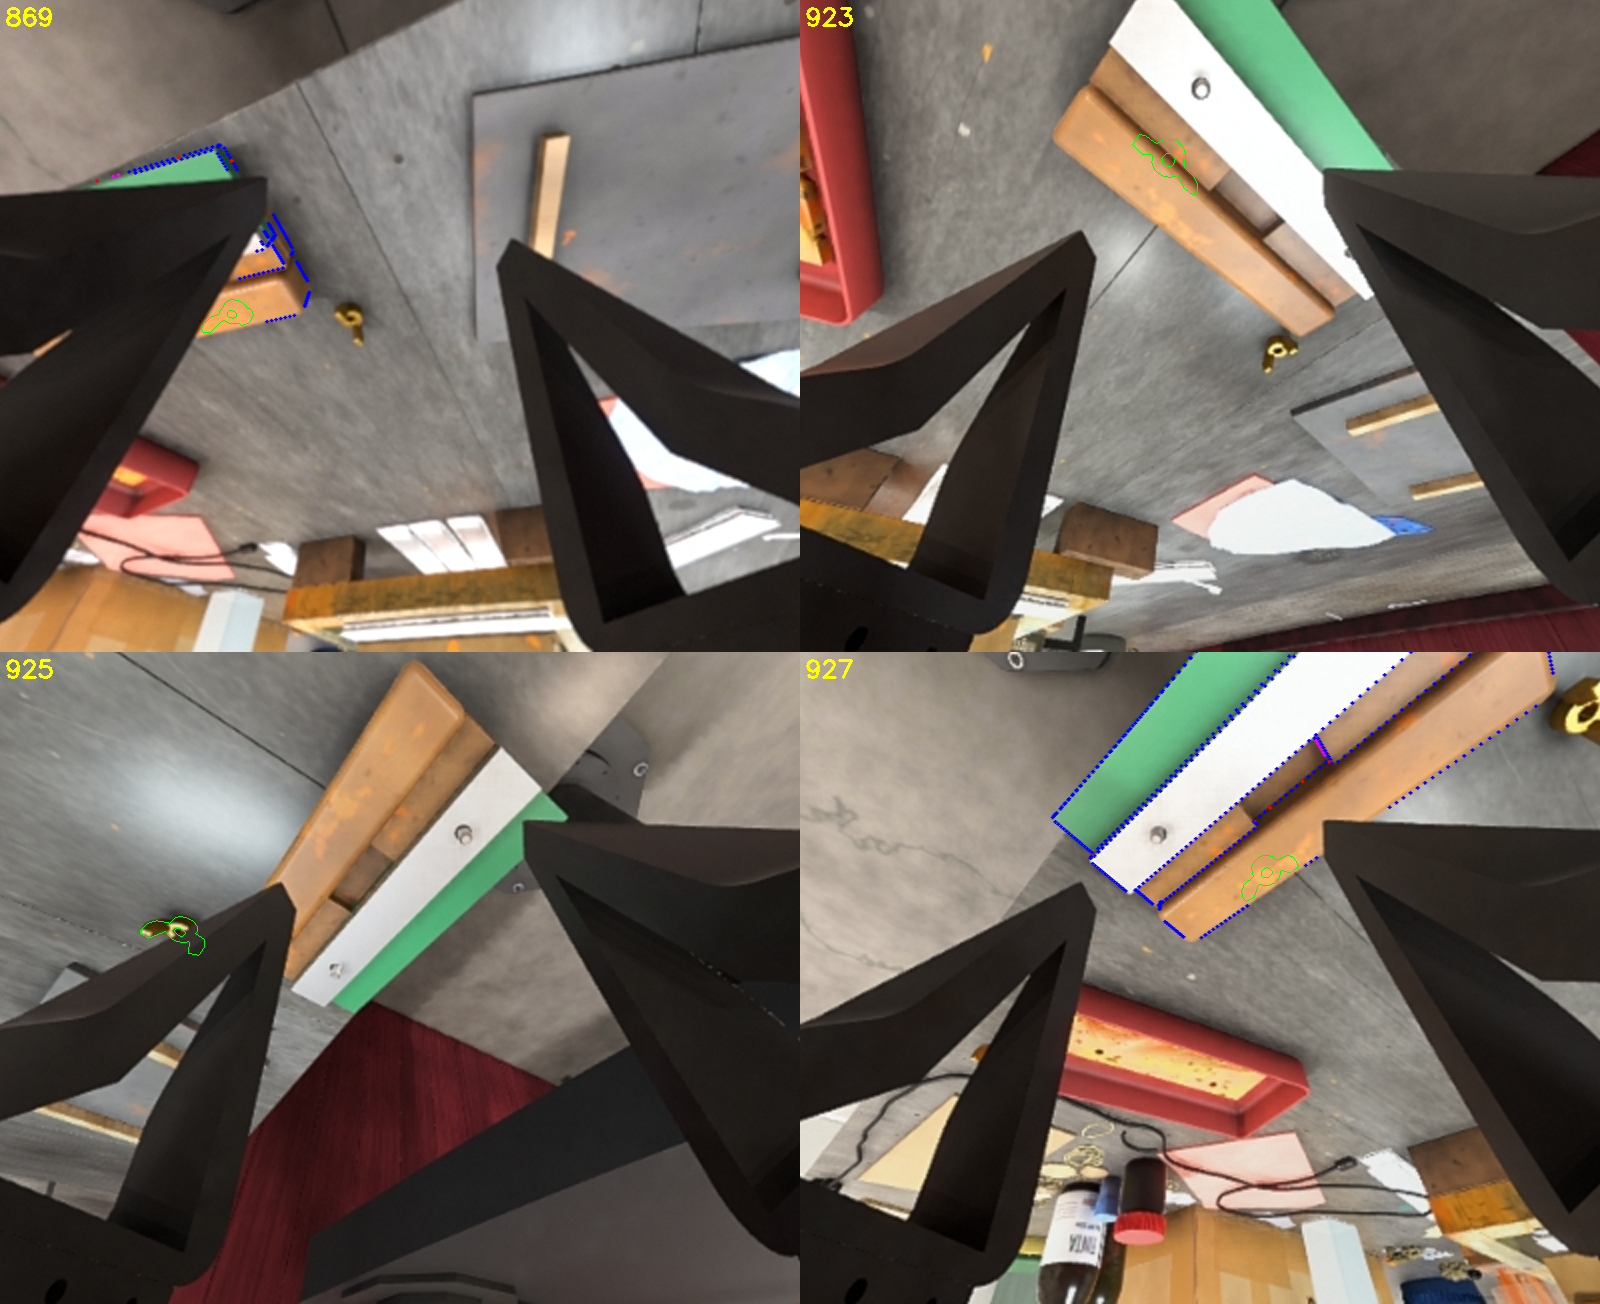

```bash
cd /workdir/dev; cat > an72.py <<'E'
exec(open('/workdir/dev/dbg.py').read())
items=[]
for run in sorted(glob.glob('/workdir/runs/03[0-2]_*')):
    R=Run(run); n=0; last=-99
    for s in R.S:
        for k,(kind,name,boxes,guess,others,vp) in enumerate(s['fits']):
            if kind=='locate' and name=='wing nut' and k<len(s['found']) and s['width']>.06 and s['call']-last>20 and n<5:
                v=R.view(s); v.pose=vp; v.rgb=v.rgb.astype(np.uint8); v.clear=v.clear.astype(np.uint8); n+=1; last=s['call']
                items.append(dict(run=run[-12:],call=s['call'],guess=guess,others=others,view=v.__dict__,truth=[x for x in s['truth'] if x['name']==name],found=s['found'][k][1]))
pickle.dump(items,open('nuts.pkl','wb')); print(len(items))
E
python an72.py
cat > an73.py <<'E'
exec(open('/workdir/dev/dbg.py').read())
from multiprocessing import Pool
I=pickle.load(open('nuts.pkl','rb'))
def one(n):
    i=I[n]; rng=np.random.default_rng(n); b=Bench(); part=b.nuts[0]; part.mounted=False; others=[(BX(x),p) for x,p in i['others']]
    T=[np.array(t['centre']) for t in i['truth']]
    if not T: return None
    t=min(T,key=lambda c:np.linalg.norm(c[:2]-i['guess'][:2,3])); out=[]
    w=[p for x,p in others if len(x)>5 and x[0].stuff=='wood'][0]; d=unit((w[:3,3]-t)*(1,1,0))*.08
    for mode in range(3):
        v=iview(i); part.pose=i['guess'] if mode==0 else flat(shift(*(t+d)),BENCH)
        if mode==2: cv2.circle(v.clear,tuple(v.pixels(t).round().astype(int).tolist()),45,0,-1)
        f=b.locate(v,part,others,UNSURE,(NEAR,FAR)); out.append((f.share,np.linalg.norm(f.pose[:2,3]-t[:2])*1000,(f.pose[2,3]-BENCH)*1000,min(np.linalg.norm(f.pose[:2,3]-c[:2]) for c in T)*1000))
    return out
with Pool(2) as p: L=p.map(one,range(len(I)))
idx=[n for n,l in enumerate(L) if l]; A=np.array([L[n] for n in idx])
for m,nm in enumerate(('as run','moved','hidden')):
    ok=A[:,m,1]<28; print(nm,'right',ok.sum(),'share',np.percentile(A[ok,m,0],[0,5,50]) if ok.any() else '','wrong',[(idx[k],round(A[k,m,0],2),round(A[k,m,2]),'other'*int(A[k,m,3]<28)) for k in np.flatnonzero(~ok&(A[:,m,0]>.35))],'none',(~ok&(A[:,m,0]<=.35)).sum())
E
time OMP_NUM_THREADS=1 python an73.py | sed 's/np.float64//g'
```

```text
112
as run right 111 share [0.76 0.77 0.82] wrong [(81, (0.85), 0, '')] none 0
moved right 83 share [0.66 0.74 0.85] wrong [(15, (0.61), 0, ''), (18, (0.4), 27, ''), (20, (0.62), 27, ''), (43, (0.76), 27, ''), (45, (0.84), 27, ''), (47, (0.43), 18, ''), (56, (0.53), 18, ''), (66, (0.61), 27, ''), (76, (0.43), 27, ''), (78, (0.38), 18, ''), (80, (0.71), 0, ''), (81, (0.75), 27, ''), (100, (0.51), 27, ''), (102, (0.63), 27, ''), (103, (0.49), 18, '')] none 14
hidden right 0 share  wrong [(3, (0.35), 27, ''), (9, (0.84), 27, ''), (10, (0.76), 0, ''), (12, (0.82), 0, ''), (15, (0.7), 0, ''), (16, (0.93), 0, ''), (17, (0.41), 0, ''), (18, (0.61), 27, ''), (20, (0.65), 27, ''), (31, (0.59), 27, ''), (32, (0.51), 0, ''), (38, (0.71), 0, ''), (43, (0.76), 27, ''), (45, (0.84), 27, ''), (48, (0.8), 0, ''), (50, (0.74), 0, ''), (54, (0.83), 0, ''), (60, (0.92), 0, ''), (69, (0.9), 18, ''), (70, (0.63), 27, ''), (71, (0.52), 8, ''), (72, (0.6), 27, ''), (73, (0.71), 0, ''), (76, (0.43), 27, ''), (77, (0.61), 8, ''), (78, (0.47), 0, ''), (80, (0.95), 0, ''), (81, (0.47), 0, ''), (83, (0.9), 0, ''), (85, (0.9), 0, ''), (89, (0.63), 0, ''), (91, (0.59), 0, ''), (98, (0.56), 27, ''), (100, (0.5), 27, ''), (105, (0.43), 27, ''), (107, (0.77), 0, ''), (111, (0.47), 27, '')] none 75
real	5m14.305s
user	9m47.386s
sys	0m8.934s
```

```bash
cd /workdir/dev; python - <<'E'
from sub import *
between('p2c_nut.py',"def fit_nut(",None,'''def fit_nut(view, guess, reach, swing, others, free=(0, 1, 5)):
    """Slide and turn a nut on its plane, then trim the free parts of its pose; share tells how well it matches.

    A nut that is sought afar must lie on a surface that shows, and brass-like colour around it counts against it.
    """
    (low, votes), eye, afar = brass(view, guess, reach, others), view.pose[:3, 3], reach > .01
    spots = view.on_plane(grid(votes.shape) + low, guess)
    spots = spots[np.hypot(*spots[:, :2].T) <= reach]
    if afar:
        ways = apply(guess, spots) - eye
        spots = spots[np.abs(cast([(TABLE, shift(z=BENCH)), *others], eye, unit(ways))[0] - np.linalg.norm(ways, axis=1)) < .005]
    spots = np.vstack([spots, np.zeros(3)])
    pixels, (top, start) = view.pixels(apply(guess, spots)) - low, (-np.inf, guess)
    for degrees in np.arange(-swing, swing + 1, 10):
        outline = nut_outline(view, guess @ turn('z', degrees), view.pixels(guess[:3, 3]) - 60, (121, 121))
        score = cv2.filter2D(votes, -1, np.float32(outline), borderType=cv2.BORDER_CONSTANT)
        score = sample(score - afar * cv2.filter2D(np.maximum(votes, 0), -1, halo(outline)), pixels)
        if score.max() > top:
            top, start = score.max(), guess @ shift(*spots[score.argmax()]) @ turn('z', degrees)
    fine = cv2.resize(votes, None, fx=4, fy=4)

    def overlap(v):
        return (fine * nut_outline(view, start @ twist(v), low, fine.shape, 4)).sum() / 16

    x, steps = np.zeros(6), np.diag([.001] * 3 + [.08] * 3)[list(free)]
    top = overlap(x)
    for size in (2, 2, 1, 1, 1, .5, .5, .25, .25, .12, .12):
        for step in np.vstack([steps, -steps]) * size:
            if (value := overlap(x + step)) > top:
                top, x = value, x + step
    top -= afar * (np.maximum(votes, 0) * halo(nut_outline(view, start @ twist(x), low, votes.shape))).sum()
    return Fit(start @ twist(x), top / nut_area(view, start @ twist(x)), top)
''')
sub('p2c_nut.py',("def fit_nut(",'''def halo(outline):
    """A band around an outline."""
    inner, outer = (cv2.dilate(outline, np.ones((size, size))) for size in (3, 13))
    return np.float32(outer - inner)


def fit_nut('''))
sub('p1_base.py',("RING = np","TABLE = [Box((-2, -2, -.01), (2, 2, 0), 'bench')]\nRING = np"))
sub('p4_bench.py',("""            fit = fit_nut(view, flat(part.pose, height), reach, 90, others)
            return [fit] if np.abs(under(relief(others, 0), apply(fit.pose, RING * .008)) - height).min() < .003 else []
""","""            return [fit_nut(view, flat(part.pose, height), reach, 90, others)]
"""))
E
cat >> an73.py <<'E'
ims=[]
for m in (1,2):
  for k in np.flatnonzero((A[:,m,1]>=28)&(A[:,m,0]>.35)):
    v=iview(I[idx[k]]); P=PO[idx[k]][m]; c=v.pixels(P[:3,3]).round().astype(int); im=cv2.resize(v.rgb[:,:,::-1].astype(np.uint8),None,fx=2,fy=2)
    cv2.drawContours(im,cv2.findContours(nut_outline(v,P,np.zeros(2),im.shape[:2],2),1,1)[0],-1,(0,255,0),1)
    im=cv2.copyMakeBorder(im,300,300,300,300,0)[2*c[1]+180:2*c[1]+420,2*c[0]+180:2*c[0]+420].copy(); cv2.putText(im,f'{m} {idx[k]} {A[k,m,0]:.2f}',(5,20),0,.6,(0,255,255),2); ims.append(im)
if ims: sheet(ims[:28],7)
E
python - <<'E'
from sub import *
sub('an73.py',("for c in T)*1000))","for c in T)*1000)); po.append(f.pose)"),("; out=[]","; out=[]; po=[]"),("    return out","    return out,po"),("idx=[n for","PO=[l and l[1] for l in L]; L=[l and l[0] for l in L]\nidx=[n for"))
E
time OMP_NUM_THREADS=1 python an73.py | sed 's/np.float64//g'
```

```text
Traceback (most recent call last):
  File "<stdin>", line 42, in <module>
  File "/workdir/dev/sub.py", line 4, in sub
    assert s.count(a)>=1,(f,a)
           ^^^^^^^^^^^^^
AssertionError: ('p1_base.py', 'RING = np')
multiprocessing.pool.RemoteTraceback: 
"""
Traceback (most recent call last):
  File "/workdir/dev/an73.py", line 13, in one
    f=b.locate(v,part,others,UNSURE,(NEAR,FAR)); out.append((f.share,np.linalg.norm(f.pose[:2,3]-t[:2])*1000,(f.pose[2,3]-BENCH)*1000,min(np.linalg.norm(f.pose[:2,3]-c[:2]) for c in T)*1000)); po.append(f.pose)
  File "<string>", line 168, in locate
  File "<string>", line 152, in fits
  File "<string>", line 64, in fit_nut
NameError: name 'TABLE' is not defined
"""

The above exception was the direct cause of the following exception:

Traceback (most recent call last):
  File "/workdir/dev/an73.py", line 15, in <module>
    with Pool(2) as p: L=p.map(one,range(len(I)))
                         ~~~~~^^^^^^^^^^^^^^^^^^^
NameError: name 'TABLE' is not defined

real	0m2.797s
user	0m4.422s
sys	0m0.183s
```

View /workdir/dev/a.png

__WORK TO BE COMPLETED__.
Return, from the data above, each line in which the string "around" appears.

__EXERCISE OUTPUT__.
    A nut that is sought afar must lie on a surface that shows, and brass-like colour around it counts against it.
    """A band around an outline."""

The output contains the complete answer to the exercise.